ECLI:NL:CRVB:2019:2214
Centrale Raad van Beroep
- Hoger beroep
- Rechtspraak.nl
Niet-ontvankelijkverklaring van het beroep wegens te late indiening zonder verschoonbare termijnoverschrijding
In deze zaak heeft de Centrale Raad van Beroep op 27 juni 2019 uitspraak gedaan in hoger beroep tegen een eerdere uitspraak van de rechtbank Midden-Nederland. Het hoger beroep was ingesteld door appellant, vertegenwoordigd door drs. R.J. Dobbelaar, tegen het college van burgemeester en wethouders van Gooise Meren, vertegenwoordigd door mr. B. van Bon en E.C. van Leeuwen. De rechtbank had het beroep van appellant niet-ontvankelijk verklaard omdat het beroepschrift te laat was ingediend. Appellant had bezwaar gemaakt tegen zijn plaatsing in een functie bij de gemeente Gooise Meren en had verzocht om uitstel voor het indienen van de gronden van bezwaar. Ondanks het verlenen van uitstel door het college, heeft appellant het bestreden besluit niet tijdig afgehaald, wat leidde tot de niet-ontvankelijkverklaring van zijn beroep.

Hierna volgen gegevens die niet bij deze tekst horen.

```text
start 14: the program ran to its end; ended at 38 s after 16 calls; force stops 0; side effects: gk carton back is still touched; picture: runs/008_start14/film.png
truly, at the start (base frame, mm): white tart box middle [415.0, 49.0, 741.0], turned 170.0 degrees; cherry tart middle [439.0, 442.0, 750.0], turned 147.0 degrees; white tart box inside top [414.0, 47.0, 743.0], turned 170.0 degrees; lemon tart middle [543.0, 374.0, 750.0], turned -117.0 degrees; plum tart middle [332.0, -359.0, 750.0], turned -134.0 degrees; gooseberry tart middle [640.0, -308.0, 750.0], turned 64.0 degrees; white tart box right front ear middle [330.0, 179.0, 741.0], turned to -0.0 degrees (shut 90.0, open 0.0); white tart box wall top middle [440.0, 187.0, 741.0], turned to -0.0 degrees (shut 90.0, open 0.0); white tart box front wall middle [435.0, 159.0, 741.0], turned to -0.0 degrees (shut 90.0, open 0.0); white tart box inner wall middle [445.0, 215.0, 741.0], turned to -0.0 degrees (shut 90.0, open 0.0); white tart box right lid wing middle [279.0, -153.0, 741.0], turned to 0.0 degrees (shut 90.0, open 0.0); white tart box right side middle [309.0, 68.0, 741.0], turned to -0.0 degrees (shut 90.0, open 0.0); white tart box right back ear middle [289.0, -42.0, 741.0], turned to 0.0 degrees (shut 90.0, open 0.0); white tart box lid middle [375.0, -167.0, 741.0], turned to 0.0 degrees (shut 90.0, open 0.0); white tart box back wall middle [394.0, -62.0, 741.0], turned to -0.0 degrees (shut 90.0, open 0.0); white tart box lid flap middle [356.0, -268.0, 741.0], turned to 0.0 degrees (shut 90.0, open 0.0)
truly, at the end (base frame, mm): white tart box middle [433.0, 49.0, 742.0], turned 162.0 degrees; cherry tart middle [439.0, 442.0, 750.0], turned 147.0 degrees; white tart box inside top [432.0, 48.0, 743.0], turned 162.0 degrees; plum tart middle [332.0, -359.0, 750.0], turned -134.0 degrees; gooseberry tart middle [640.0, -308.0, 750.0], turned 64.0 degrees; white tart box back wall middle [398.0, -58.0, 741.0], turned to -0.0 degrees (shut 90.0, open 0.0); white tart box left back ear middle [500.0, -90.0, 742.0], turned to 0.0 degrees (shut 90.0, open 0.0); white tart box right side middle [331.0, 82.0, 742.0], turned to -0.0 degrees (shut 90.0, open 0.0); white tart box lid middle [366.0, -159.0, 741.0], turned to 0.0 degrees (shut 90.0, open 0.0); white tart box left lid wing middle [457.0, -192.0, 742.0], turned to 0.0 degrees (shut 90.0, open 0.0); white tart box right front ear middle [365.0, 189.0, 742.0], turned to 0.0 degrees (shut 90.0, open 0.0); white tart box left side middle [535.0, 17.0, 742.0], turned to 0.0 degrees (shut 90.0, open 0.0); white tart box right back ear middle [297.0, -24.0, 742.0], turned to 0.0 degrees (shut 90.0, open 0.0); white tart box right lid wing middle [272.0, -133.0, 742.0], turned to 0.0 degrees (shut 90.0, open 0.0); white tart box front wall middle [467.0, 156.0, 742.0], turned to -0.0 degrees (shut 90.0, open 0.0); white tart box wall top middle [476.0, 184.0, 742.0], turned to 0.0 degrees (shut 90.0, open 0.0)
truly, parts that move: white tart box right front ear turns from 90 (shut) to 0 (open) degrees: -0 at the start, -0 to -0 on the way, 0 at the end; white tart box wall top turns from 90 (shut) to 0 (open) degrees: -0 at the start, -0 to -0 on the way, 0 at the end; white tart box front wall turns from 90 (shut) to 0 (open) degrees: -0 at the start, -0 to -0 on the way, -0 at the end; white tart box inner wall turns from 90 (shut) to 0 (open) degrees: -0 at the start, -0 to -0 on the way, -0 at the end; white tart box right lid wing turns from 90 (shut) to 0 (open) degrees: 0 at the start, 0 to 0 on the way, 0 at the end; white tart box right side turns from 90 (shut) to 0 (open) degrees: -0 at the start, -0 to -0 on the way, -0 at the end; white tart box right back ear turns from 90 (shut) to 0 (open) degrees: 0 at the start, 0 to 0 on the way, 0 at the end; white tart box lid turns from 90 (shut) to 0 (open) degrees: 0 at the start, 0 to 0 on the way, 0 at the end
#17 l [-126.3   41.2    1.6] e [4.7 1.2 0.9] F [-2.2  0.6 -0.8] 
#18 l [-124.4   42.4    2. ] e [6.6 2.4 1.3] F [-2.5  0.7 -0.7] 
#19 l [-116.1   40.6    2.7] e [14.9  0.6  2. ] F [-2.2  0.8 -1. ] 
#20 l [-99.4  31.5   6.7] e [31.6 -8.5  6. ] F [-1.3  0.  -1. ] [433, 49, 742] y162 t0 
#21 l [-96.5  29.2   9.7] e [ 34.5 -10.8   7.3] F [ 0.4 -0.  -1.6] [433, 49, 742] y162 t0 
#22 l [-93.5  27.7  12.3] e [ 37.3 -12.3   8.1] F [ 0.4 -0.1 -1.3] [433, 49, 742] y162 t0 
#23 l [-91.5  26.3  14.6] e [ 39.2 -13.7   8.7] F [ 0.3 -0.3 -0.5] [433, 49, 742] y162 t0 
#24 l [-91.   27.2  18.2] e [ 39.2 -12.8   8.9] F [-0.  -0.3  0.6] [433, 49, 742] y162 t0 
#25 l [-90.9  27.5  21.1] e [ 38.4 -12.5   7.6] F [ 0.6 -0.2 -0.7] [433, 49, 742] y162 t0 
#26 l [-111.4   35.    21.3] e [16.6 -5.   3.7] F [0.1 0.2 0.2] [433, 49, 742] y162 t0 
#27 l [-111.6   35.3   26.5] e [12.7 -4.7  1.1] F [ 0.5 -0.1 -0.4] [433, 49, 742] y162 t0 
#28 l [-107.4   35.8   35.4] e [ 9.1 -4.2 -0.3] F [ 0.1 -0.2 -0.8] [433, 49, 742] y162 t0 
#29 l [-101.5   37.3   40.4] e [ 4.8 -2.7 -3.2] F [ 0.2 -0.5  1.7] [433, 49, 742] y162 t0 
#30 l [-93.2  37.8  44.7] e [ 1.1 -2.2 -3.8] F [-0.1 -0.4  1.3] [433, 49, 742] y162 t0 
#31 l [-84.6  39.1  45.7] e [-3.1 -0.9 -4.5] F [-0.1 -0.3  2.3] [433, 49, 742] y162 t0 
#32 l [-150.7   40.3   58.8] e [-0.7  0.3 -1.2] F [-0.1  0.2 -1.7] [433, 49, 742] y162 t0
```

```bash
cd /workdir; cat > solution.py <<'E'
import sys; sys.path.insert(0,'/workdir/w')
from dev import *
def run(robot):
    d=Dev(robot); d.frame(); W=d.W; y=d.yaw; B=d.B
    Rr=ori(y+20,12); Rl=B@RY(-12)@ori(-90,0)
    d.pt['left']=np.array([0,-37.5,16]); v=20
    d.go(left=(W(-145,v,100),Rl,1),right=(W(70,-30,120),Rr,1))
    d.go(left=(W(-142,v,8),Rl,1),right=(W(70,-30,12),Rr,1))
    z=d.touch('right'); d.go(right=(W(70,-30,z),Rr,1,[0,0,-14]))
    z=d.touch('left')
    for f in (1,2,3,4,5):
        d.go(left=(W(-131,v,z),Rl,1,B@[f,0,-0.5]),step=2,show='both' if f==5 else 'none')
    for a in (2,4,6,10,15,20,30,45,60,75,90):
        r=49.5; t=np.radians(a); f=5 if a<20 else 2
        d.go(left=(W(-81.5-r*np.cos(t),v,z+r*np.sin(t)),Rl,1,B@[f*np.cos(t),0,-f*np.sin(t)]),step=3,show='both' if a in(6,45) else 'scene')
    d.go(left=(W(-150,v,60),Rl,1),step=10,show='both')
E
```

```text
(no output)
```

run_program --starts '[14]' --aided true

De Raad overwoog dat de termijn voor het indienen van een beroepschrift zes weken bedraagt en dat deze termijn aanvangt op de dag waarop het besluit op de voorgeschreven wijze bekend is gemaakt. Appellant had betoogd dat de termijnoverschrijding verschoonbaar was, maar de Raad oordeelde dat appellant zelf verantwoordelijk was voor het tijdig afhalen van belangrijke poststukken, vooral gezien zijn afwezigheid door vakantie. De Raad bevestigde dat het college op juiste wijze had gehandeld door het bestreden besluit per aangetekende post te verzenden en dat er geen verplichting bestond om het besluit ook per gewone post of e-mail te verzenden.
De Raad concludeerde dat de omstandigheden die appellant aanvoerde niet voldoende waren om de termijnoverschrijding als verschoonbaar te beschouwen. Het hoger beroep van appellant werd dan ook afgewezen en de uitspraak van de rechtbank werd bevestigd. Er werd geen proceskostenveroordeling opgelegd.